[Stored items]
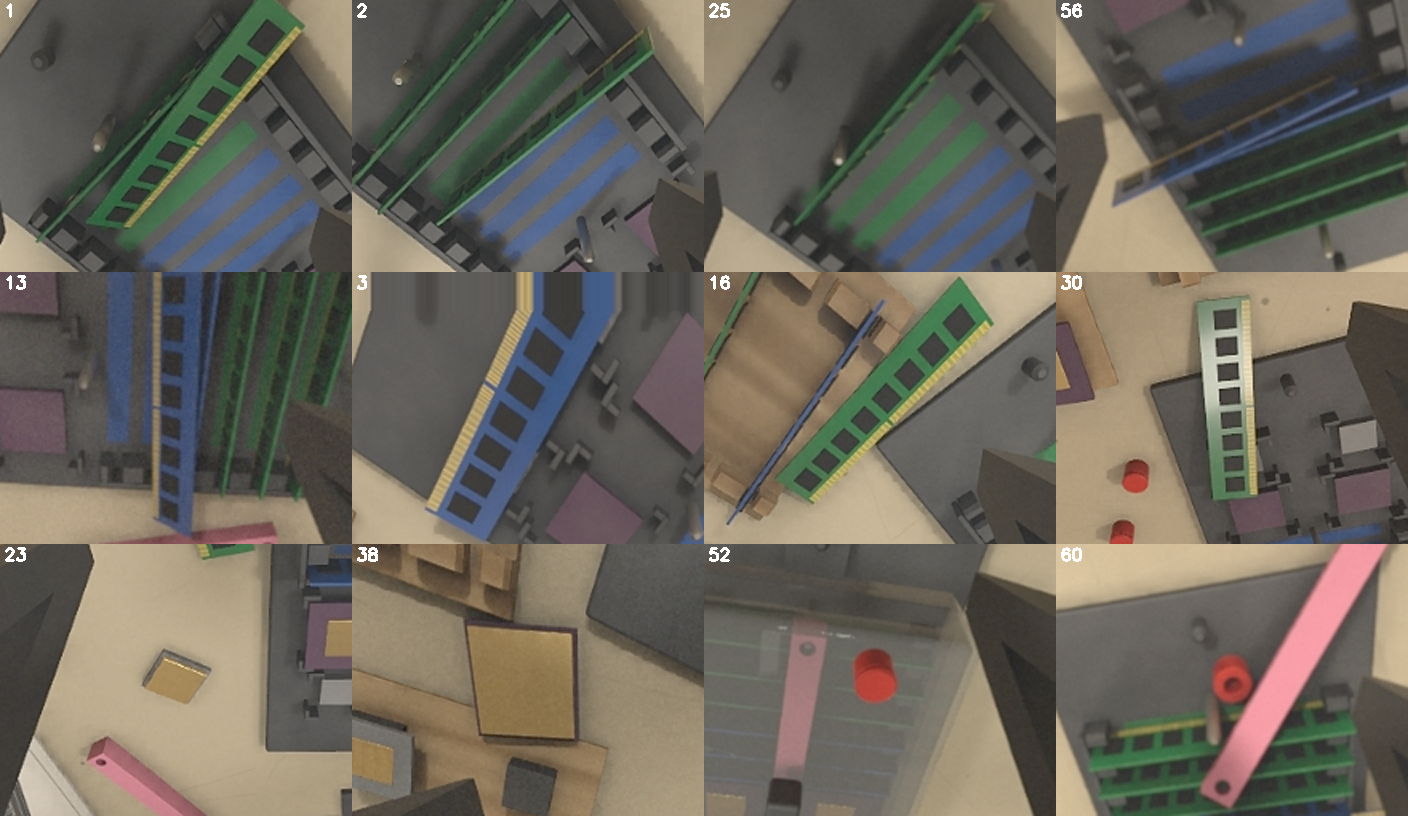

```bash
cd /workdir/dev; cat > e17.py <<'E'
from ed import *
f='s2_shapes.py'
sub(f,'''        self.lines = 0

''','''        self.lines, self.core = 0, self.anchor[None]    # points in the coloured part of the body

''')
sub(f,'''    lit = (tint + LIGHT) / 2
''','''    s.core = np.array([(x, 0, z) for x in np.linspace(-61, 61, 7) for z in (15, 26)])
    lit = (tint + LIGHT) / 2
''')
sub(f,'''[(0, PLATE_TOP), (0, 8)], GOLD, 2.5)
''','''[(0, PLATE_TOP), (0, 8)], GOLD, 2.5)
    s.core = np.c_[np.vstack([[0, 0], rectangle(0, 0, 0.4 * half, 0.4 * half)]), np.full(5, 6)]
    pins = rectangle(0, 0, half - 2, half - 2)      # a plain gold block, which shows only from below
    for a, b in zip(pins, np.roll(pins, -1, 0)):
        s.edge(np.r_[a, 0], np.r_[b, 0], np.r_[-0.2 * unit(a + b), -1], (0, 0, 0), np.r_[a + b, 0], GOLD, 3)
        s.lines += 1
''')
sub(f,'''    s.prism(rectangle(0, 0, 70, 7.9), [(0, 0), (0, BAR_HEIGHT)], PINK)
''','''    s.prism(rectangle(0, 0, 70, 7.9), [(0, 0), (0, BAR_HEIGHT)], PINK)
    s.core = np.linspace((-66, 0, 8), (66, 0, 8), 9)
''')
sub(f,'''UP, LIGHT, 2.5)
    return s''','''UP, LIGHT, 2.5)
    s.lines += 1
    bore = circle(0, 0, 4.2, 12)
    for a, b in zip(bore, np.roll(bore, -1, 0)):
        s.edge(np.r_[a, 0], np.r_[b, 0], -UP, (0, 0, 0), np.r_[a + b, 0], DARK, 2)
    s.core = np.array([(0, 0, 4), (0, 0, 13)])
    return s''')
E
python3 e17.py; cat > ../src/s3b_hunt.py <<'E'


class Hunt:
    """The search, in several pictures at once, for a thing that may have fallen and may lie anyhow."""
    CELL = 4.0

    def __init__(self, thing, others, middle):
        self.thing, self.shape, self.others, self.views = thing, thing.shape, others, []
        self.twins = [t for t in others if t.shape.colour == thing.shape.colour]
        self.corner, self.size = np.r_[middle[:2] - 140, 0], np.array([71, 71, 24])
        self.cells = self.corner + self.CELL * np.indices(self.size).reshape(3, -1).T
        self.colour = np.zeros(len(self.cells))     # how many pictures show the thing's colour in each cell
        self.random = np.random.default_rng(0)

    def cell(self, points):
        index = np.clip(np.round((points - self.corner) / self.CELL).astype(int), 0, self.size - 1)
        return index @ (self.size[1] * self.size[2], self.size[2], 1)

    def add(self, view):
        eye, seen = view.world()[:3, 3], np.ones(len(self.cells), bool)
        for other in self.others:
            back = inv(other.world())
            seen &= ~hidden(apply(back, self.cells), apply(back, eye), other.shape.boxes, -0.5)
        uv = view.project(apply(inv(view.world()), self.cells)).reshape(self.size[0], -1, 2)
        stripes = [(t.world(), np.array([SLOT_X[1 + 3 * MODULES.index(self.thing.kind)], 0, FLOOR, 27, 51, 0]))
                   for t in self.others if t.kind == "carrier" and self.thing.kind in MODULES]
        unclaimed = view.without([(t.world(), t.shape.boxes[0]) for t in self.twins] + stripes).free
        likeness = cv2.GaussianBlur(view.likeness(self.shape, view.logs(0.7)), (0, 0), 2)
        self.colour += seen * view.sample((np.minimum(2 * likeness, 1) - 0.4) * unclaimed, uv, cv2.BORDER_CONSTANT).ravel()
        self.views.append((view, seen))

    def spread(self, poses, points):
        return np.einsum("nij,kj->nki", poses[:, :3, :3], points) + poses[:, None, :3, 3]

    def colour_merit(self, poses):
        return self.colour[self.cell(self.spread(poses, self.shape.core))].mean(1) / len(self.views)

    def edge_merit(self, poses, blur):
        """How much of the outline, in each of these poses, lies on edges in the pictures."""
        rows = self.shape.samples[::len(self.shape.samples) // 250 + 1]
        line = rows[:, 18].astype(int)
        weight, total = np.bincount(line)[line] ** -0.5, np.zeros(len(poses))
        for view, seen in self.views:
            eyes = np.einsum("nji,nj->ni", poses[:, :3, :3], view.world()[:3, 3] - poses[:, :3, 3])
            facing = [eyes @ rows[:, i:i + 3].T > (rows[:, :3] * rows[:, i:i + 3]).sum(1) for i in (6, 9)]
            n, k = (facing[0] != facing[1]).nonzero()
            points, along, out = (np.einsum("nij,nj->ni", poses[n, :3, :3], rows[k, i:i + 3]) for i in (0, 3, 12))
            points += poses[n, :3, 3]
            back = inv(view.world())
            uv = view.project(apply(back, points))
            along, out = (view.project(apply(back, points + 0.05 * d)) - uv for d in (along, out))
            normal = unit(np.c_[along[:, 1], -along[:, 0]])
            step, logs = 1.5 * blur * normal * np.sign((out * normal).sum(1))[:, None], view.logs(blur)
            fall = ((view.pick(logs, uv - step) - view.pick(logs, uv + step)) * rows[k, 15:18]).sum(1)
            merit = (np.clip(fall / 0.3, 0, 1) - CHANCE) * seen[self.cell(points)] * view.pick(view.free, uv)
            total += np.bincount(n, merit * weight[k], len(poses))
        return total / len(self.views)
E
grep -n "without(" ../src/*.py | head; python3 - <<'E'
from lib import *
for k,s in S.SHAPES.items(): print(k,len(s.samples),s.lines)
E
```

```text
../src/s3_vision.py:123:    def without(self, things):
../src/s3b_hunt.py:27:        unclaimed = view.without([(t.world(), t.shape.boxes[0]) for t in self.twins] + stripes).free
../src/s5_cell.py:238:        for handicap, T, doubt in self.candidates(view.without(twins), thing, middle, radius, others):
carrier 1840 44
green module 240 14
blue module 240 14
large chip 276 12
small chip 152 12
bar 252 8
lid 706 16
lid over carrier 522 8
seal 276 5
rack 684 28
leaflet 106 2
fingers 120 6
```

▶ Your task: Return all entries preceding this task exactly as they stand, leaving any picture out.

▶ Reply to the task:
```bash
cd /workdir/dev; cat > e17.py <<'E'
from ed import *
f='s2_shapes.py'
sub(f,'''        self.lines = 0

''','''        self.lines, self.core = 0, self.anchor[None]    # points in the coloured part of the body

''')
sub(f,'''    lit = (tint + LIGHT) / 2
''','''    s.core = np.array([(x, 0, z) for x in np.linspace(-61, 61, 7) for z in (15, 26)])
    lit = (tint + LIGHT) / 2
''')
sub(f,'''[(0, PLATE_TOP), (0, 8)], GOLD, 2.5)
''','''[(0, PLATE_TOP), (0, 8)], GOLD, 2.5)
    s.core = np.c_[np.vstack([[0, 0], rectangle(0, 0, 0.4 * half, 0.4 * half)]), np.full(5, 6)]
    pins = rectangle(0, 0, half - 2, half - 2)      # a plain gold block, which shows only from below
    for a, b in zip(pins, np.roll(pins, -1, 0)):
        s.edge(np.r_[a, 0], np.r_[b, 0], np.r_[-0.2 * unit(a + b), -1], (0, 0, 0), np.r_[a + b, 0], GOLD, 3)
        s.lines += 1
''')
sub(f,'''    s.prism(rectangle(0, 0, 70, 7.9), [(0, 0), (0, BAR_HEIGHT)], PINK)
''','''    s.prism(rectangle(0, 0, 70, 7.9), [(0, 0), (0, BAR_HEIGHT)], PINK)
    s.core = np.linspace((-66, 0, 8), (66, 0, 8), 9)
''')
sub(f,'''UP, LIGHT, 2.5)
    return s''','''UP, LIGHT, 2.5)
    s.lines += 1
    bore = circle(0, 0, 4.2, 12)
    for a, b in zip(bore, np.roll(bore, -1, 0)):
        s.edge(np.r_[a, 0], np.r_[b, 0], -UP, (0, 0, 0), np.r_[a + b, 0], DARK, 2)
    s.core = np.array([(0, 0, 4), (0, 0, 13)])
    return s''')
E
python3 e17.py; cat > ../src/s3b_hunt.py <<'E'


class Hunt:
    """The search, in several pictures at once, for a thing that may have fallen and may lie anyhow."""
    CELL = 4.0

    def __init__(self, thing, others, middle):
        self.thing, self.shape, self.others, self.views = thing, thing.shape, others, []
        self.twins = [t for t in others if t.shape.colour == thing.shape.colour]
        self.corner, self.size = np.r_[middle[:2] - 140, 0], np.array([71, 71, 24])
        self.cells = self.corner + self.CELL * np.indices(self.size).reshape(3, -1).T
        self.colour = np.zeros(len(self.cells))     # how many pictures show the thing's colour in each cell
        self.random = np.random.default_rng(0)

    def cell(self, points):
        index = np.clip(np.round((points - self.corner) / self.CELL).astype(int), 0, self.size - 1)
        return index @ (self.size[1] * self.size[2], self.size[2], 1)

    def add(self, view):
        eye, seen = view.world()[:3, 3], np.ones(len(self.cells), bool)
        for other in self.others:
            back = inv(other.world())
            seen &= ~hidden(apply(back, self.cells), apply(back, eye), other.shape.boxes, -0.5)
        uv = view.project(apply(inv(view.world()), self.cells)).reshape(self.size[0], -1, 2)
        stripes = [(t.world(), np.array([SLOT_X[1 + 3 * MODULES.index(self.thing.kind)], 0, FLOOR, 27, 51, 0]))
                   for t in self.others if t.kind == "carrier" and self.thing.kind in MODULES]
        unclaimed = view.without([(t.world(), t.shape.boxes[0]) for t in self.twins] + stripes).free
        likeness = cv2.GaussianBlur(view.likeness(self.shape, view.logs(0.7)), (0, 0), 2)
        self.colour += seen * view.sample((np.minimum(2 * likeness, 1) - 0.4) * unclaimed, uv, cv2.BORDER_CONSTANT).ravel()
        self.views.append((view, seen))

    def spread(self, poses, points):
        return np.einsum("nij,kj->nki", poses[:, :3, :3], points) + poses[:, None, :3, 3]

    def colour_merit(self, poses):
        return self.colour[self.cell(self.spread(poses, self.shape.core))].mean(1) / len(self.views)

    def edge_merit(self, poses, blur):
        """How much of the outline, in each of these poses, lies on edges in the pictures."""
        rows = self.shape.samples[::len(self.shape.samples) // 250 + 1]
        line = rows[:, 18].astype(int)
        weight, total = np.bincount(line)[line] ** -0.5, np.zeros(len(poses))
        for view, seen in self.views:
            eyes = np.einsum("nji,nj->ni", poses[:, :3, :3], view.world()[:3, 3] - poses[:, :3, 3])
            facing = [eyes @ rows[:, i:i + 3].T > (rows[:, :3] * rows[:, i:i + 3]).sum(1) for i in (6, 9)]
            n, k = (facing[0] != facing[1]).nonzero()
            points, along, out = (np.einsum("nij,nj->ni", poses[n, :3, :3], rows[k, i:i + 3]) for i in (0, 3, 12))
            points += poses[n, :3, 3]
            back = inv(view.world())
            uv = view.project(apply(back, points))
            along, out = (view.project(apply(back, points + 0.05 * d)) - uv for d in (along, out))
            normal = unit(np.c_[along[:, 1], -along[:, 0]])
            step, logs = 1.5 * blur * normal * np.sign((out * normal).sum(1))[:, None], view.logs(blur)
            fall = ((view.pick(logs, uv - step) - view.pick(logs, uv + step)) * rows[k, 15:18]).sum(1)
            merit = (np.clip(fall / 0.3, 0, 1) - CHANCE) * seen[self.cell(points)] * view.pick(view.free, uv)
            total += np.bincount(n, merit * weight[k], len(poses))
        return total / len(self.views)
E
grep -n "without(" ../src/*.py | head; python3 - <<'E'
from lib import *
for k,s in S.SHAPES.items(): print(k,len(s.samples),s.lines)
E
```

```text
../src/s3_vision.py:123:    def without(self, things):
../src/s3b_hunt.py:27:        unclaimed = view.without([(t.world(), t.shape.boxes[0]) for t in self.twins] + stripes).free
../src/s5_cell.py:238:        for handicap, T, doubt in self.candidates(view.without(twins), thing, middle, radius, others):
carrier 1840 44
green module 240 14
blue module 240 14
large chip 276 12
small chip 152 12
bar 252 8
lid 706 16
lid over carrier 522 8
seal 276 5
rack 684 28
leaflet 106 2
fingers 120 6
```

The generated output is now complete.